Release Review: "Total Strife Forever" – East India Youth, Album, Out Now

East India Youth’s William Doyle has long been squirreling away hype for the producer/singer-songwriter winter – let the Jamie Woons, James Blakes, Vondelparks and Deptford Goths have their fun. Because 2014 now finds him not only lacking in peers, but backed up by a masterful debut – packed with as many synthpop nuggets as modernist crescendos and electronic freakouts – that might just show him to be musically peerless.
Amongst 2012-13’s billowing surplus of producer/singer-songwriters, contraire-bloggers The Quietus found no satisfaction. James Blake was ‘dance music for bedwetters’, and recent efforts from Vondelpark and Deptford Goth yielded no better results. But when East Londoner William Doyle handed them a CD in person, something clicked (and clacked, and thumped). Like The Quietus – always one step ahead, if you asked them – their new protégé was a kind of post-James Blake James Blake. Because his varied releases, all lumped together in this year’s debut “Total Strife Forever”, boast a deft working knowledge of all his peers’ points of references, but with more ‘serious’ electronic stripes to boot.

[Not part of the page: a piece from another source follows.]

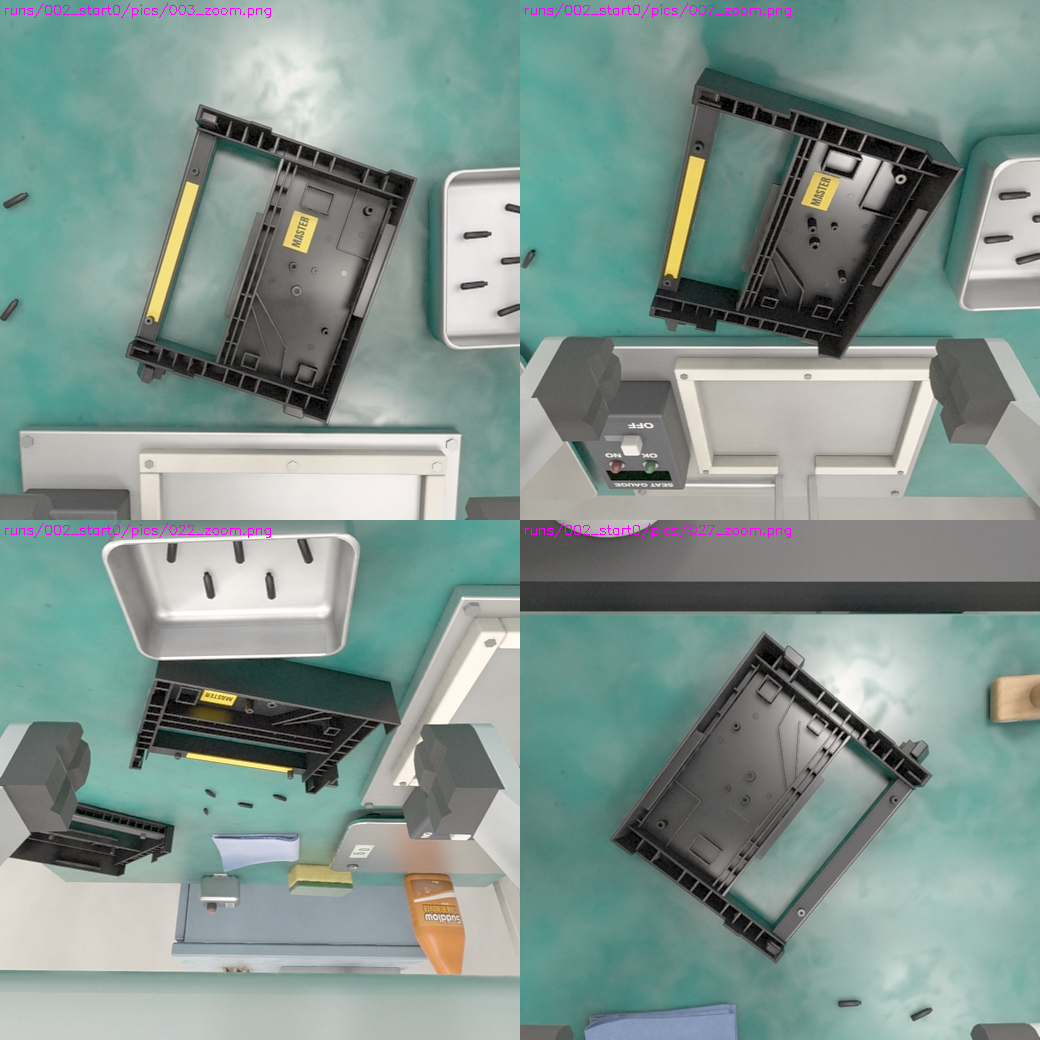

Where bona fide tunes are scarce but monumental, Doyle’s music shimmers with six-minute-long ebb and flow synth loops, modernist soundscapes and digital deterioration. Typical of East India Youth, the record begins by boldly eschewing the prototypical ‘suck it and see’ method of starting with a hook. Instead, you’re thrown into the deep end with a pair of patiently unfolding instrumentals. “Glitter Recession” is a mission statement in as much as it shows off what heartstring-tugging emotion Doyle can pull out of one synth chord progression, repeated ad infinitum. The keys dance a desperate dance of continually cross-legged steps, around which acres of piano stabs, modulation and reverberation rise to an apocalyptic reverie. But rather than building to a melodic head, they collapse into “Total Strife Forever I”, the first of four eponymous instrumentals that unfold in as ponderous a level of subtle variation as anything by electronic chinstroker Oneohtrix Point Never (read our review of his 2013 album “R Plus Seven” here). It’s not exactly the snappiest intro to a debut ever.
But it’s bold for good reason, as there’s more of it to come. Many of the album’s spine-tingling peaks occur outside of its more single-worthy territory. “Hinterland”, for example, makes a confident and stirring journey out of weighty techno shapes. But unlike basshead-cum-singer-songwriters such as Ninja Tune’s Raffertie (read our review of his 2013 album “Sleep of Reason” here), the beauty isn’t always in the bass. Instead, East India Youth’s hands-in-the-air moments don’t come with shuddering low end, but timeless synth crescendos worthy of Berlin-era Bowie (“Total Strife Forever III” and “IV”), intricately repeating piano patterns straight out of Nils Frahm’s scores (“Glitter Recession” and “Song For A Granular Piano”) and cascading arpeggios as brutally hypnotic as the violent symmetry of Fuck Buttons (“Looking for Someone”). It’s not exactly a set of namechecks to slip into links on Radio 2’s A-list, but every keystroke and synth pad resonate with more soul than you’d find on any Emile Sandé melisma. These machines have heart – and more specifically, Doyle’s heart, which sounds fit to burst.
Because crucially, just as his critical acclaim extends beyond the erect noses of the Quietus-grade snobosphere, Doyle retains the appeal of a crossover audience. All the dramatic shapes made by the album’s weighty instrumental sections ultimately play like ripples (albeit wonderful ones in their own right) around its few songs proper – the ones where Doyle opens those pipes of his. “Dripping Down” brings sweet relief after the lengthy openers, its newfound rollicking percussion meeting Doyle’s first impassioned reveal of his love-torn melancholia. “Looking For Someone” is a hearty earworm, whose lyrical and melodic simplicity belies its emotional impact, as well as somehow sneaking in an über-freakout bass solo. But it’s the core of the record, “Heaven, How Long”, that shows Doyle’s wide skill set to be more than critic-panderingly eclectic. Precise keys and a pared back vocal unfold magically towards a euphoric refrain that adds goosebumps to your goosebumps, before a high energy outro that plays like the triumphant closing credits of an epic, and justifiably so.
On these rare moments where his ambient and ponderous experimentation finds its way into proper pop structures, it’s clear that you’re dealing with more than an electronic wunderkind: East India Youth is a boldly transcendental songwriter in his own right, and you won’t be able to keep quiet(-us) about it.